Notwithstanding this setback, the government’s total war against the private auto opened on a new front later in the month when it announced that, while no other new taxes were planned for the immediate future, import duties on cars, already staggering, would be doubled on January 1, 1983.

Environmentalists, it must be admitted, have said that it is the sorry state of our ageing vehicles that is a main source of pollution in Athens, and new duties will force drivers to hold on to their old equipment. Giving no quarter to this, the government announced its intention to put into effect enforced, authorized car check-ups, a matter proposed some time ago, but never implemented. Some believe that this psychological warfare is being employed so that if the government decides to call for mandatory filter systems on all vehicles, drivers will, by that time, acquiesce to the cost in order to preserve their sanity.
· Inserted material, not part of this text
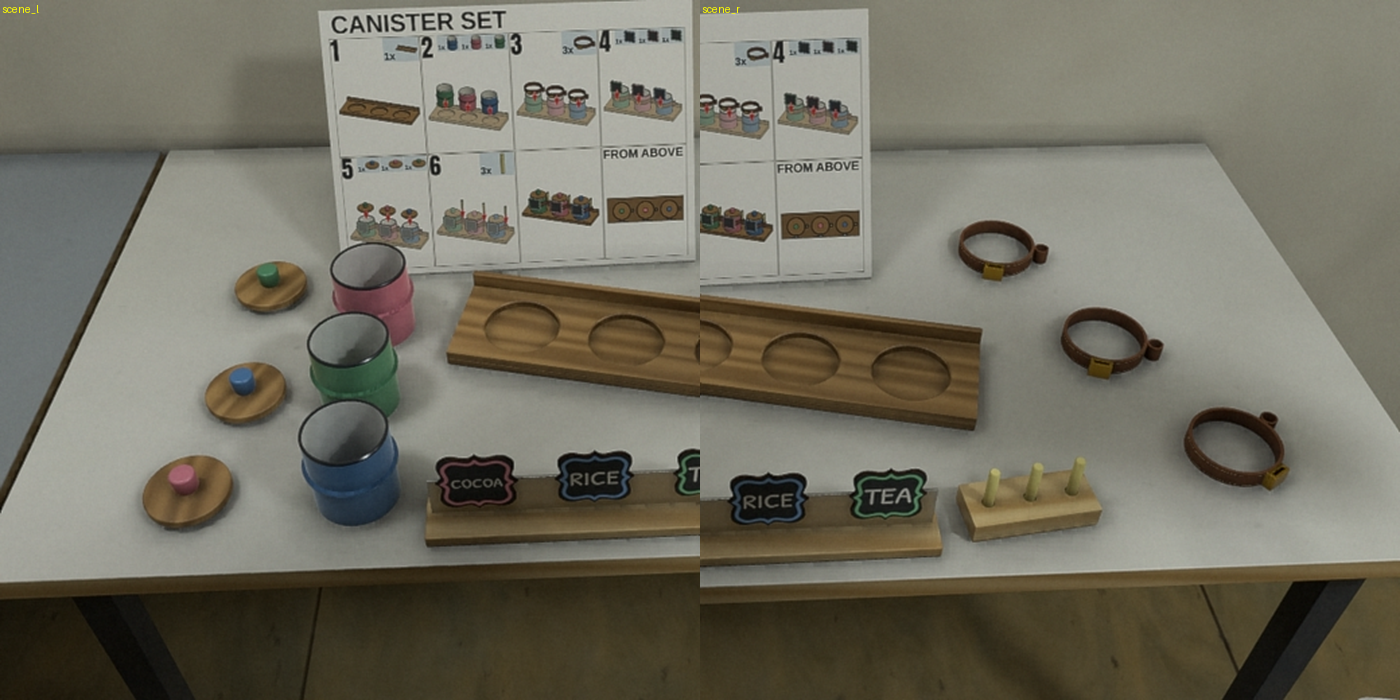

Victory, however, is not quite in sight. Last month, a group of foreign anti-pollution experts blandly expressed the opinion that the causes of pollution in Athens have never been rationally studied. A week later, the Minister of Public Works said that no plan or project has ever been prepared to solve the city’s traffic problem. Both statements, therefore, seemed to imply that all measures taken so far have not been based on reality. Greek reality, as is known, is something else. If many felt, at this point, that the whole situation was back to square one, they may have been over-optimistic. It was announced late last month that there are probably over six thousand cars operating now in Athens with counterfeit license plates. How the faculty is going to handle this kind of student indiscipline remains to be seen.

There is no reason to despair. All traffic restrictions will be lifted for a month starting on December 15. This is to accommodate shoppers (and shopkeepers) around Christmas and New Year’s Eve, and those that derive their names from SS Eleutherios, Dionysios, Evgenios, Stefanos, Vassilis, Theodosias and John the Baptist. As these, along with Christos, Christina, Manolis, Fotini and Fotis — constituting about half the total population of Athens — all celebrate their namedays during this period and expect callers at home, bearing sweets and flowers, there can be little done at the time other than driving around the center of the city. No doubt, a strict government warning will be directed at the nefos to follow upright, Christian principles during this festive, holy season.